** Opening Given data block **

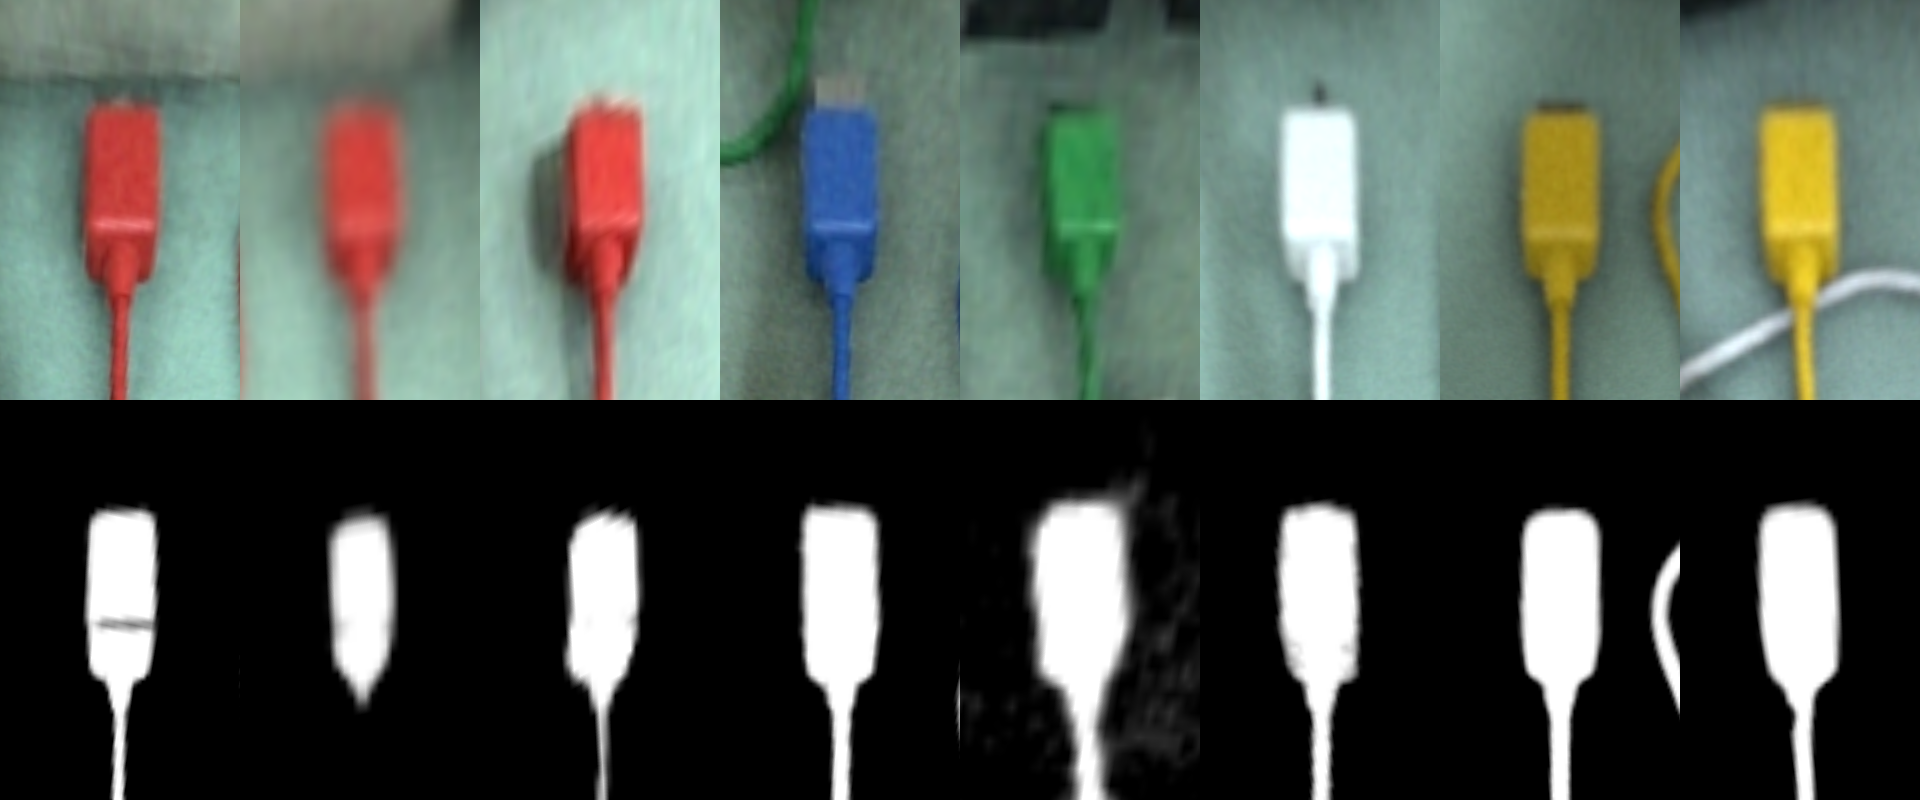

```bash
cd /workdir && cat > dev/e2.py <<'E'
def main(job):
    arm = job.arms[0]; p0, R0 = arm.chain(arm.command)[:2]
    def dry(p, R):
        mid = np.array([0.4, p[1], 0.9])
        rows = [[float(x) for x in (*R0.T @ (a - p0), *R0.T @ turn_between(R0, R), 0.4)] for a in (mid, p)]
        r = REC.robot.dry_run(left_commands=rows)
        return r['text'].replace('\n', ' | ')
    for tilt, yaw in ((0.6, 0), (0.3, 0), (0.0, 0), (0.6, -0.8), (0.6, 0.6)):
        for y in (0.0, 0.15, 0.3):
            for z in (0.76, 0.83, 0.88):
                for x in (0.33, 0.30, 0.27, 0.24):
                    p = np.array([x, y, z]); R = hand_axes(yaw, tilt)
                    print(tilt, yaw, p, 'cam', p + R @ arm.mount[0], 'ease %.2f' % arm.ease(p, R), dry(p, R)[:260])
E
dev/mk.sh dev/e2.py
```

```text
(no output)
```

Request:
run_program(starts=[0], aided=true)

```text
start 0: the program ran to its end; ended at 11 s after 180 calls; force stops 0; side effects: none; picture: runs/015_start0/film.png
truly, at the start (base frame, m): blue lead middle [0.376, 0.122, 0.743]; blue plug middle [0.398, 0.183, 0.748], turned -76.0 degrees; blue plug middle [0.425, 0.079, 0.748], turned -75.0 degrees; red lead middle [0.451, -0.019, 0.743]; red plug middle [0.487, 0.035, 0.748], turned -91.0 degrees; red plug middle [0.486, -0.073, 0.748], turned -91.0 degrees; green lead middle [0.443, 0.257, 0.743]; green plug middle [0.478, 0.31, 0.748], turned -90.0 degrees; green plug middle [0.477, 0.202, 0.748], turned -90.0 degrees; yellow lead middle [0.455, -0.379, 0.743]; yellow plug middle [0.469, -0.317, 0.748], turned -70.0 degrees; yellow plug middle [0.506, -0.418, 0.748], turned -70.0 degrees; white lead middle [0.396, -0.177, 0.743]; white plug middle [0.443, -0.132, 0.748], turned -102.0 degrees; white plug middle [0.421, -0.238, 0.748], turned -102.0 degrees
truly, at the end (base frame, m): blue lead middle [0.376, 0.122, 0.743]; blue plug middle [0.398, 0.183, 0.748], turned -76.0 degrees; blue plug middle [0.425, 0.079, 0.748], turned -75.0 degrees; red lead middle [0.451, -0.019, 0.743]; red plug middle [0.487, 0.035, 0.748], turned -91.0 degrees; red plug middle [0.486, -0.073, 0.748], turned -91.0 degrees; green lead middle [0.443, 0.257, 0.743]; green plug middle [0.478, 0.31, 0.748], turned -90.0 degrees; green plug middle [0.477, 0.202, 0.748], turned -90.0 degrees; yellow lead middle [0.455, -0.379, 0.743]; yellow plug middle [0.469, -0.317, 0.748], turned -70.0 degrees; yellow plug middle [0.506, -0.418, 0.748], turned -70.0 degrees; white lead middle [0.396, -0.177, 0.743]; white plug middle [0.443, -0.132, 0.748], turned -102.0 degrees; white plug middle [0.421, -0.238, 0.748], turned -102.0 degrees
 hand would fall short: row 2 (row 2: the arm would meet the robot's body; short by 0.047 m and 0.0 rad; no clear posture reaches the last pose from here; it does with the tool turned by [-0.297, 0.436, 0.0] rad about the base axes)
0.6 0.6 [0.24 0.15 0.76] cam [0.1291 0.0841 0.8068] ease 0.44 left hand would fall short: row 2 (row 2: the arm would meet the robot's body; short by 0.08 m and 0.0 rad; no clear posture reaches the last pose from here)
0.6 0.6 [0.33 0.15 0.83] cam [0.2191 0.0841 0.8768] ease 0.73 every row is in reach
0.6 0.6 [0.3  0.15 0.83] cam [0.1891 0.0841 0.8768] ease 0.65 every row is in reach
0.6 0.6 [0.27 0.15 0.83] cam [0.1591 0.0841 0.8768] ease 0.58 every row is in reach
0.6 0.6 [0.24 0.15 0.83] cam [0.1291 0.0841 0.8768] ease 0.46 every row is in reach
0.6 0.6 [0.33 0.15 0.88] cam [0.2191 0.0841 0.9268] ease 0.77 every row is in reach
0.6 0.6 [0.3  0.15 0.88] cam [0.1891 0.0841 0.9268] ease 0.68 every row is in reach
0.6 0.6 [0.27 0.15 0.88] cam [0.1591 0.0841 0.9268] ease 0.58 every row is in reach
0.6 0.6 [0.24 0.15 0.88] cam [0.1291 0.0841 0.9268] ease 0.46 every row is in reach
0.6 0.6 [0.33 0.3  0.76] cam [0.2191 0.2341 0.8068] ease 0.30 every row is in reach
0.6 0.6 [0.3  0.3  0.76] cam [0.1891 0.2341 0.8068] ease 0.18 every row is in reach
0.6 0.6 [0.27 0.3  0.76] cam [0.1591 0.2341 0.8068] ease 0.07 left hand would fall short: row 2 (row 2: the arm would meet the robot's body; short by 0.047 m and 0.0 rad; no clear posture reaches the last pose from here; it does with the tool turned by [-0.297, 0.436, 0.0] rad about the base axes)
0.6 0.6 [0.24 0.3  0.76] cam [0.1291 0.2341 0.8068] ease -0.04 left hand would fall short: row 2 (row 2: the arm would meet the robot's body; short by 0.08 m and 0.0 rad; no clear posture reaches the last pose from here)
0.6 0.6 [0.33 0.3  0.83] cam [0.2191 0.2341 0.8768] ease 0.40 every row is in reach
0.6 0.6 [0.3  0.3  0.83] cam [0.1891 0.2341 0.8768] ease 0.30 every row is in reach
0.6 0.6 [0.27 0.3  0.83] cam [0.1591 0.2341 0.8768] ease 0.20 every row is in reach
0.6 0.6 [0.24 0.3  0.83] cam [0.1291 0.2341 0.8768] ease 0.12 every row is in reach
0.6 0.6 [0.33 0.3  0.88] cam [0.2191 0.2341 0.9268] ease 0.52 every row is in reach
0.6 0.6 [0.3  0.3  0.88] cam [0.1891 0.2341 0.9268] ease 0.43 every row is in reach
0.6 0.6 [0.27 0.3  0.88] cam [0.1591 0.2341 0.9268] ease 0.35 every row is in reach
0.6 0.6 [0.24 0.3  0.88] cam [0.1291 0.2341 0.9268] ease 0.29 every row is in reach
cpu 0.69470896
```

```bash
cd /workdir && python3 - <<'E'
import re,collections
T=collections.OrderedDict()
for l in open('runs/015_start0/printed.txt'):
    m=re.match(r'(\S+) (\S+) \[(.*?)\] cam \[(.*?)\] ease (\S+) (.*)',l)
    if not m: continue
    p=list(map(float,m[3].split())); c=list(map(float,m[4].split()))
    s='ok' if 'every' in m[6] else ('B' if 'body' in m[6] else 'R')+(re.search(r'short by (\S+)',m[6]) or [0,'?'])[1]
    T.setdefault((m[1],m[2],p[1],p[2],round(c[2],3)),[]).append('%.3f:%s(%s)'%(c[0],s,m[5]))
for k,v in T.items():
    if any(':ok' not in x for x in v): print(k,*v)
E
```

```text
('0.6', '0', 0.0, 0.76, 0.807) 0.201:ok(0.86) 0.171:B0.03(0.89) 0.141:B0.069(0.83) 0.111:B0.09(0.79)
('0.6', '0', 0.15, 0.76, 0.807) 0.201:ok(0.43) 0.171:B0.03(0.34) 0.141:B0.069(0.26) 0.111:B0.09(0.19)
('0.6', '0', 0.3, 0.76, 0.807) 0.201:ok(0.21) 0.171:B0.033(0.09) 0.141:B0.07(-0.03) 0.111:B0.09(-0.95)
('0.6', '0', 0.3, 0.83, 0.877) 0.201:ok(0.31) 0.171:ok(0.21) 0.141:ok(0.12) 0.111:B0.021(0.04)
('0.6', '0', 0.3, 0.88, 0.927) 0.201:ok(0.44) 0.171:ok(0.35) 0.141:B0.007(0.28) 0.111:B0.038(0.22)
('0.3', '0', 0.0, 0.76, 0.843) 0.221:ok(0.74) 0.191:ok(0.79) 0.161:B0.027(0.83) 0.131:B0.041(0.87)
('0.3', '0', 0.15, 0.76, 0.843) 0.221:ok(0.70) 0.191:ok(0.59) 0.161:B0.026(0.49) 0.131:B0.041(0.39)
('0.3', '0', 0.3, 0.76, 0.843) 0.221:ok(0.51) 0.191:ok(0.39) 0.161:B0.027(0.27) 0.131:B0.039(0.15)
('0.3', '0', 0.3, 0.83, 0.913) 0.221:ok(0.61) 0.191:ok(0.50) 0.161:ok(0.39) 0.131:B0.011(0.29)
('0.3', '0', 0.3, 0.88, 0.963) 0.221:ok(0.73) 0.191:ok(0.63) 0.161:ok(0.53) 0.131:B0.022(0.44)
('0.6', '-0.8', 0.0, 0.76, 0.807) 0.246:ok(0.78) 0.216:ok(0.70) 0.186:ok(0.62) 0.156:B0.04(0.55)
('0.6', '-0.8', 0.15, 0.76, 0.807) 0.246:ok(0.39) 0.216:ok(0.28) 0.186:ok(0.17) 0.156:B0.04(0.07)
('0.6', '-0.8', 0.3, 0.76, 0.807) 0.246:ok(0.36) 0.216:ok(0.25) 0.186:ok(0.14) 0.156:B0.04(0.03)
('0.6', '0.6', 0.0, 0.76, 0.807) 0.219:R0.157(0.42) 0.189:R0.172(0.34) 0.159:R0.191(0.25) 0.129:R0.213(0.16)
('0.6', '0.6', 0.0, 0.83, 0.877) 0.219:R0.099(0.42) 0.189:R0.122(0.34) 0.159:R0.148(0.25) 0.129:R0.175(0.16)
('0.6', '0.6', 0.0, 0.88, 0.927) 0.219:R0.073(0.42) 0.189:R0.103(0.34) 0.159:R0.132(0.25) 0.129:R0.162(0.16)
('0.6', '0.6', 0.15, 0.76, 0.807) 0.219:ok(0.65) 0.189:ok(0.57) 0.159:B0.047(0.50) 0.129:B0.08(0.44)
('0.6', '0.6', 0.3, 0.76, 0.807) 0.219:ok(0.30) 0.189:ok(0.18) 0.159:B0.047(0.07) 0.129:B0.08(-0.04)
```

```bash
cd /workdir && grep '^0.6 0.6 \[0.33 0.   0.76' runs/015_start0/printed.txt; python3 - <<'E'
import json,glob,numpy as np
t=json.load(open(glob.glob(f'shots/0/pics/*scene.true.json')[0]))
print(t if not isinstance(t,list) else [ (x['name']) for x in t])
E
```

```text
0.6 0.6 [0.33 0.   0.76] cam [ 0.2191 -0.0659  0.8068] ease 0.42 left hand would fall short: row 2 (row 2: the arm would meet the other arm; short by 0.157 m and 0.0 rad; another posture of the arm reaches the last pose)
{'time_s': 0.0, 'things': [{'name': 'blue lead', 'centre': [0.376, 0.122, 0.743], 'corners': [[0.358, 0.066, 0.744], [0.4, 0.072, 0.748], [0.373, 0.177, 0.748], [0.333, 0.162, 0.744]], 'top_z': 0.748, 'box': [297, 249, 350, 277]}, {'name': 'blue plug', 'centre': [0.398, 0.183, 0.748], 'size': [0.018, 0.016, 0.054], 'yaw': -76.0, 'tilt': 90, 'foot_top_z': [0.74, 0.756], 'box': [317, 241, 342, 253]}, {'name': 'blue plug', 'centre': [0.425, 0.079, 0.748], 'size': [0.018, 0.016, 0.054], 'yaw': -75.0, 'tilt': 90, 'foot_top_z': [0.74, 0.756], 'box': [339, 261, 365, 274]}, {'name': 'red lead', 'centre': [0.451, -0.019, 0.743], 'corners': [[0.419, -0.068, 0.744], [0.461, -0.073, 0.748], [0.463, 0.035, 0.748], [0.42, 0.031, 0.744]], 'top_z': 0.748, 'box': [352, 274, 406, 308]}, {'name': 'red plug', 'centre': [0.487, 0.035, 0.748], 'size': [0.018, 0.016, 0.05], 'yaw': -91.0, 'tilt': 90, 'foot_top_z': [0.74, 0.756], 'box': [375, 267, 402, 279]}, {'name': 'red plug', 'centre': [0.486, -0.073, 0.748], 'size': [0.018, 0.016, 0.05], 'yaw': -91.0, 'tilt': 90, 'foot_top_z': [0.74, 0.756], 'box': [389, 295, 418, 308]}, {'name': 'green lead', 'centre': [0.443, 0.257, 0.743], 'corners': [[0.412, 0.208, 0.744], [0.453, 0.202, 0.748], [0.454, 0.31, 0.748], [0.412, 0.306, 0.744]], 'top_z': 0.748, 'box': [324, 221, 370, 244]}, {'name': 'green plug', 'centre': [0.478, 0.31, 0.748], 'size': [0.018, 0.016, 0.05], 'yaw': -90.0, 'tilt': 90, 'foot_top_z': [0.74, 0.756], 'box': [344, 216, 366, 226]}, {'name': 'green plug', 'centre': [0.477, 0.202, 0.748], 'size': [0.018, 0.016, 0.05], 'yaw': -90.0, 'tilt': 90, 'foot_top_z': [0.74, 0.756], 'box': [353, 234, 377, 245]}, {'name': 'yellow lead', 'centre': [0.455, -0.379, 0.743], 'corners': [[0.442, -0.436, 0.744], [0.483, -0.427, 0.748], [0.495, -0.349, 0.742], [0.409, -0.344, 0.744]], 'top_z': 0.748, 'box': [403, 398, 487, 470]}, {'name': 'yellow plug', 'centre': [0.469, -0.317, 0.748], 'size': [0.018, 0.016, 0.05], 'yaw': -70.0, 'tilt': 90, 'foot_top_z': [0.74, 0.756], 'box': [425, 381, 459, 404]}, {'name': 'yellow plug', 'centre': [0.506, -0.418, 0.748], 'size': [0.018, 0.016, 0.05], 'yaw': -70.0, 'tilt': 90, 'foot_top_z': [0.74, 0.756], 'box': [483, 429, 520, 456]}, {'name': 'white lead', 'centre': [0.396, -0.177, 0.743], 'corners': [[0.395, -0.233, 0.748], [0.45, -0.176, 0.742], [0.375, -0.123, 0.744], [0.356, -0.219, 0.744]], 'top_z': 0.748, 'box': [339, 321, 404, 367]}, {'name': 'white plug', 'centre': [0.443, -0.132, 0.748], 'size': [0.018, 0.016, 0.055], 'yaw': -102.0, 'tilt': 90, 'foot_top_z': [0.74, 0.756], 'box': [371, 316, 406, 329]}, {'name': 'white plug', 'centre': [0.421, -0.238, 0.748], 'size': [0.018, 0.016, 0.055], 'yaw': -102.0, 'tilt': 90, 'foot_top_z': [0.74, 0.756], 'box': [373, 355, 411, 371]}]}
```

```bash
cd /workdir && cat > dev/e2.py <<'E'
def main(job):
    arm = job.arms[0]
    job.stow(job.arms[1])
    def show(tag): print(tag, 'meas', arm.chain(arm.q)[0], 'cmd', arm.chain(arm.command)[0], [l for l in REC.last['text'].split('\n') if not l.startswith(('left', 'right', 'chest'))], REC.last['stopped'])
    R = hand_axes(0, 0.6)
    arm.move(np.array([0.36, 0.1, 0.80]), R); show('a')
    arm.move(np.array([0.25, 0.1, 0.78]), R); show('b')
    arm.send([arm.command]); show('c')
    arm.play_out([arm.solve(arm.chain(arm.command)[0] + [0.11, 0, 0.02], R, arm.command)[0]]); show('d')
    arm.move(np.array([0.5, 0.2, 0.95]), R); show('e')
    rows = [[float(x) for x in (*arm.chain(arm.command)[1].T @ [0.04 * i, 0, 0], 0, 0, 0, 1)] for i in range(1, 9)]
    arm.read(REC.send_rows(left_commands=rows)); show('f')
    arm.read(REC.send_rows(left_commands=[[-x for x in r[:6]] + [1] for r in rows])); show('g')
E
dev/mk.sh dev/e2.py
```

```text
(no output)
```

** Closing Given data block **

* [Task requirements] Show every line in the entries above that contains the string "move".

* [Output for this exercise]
    arm.move(np.array([0.36, 0.1, 0.80]), R); show('a')
    arm.move(np.array([0.25, 0.1, 0.78]), R); show('b')
    arm.move(np.array([0.5, 0.2, 0.95]), R); show('e')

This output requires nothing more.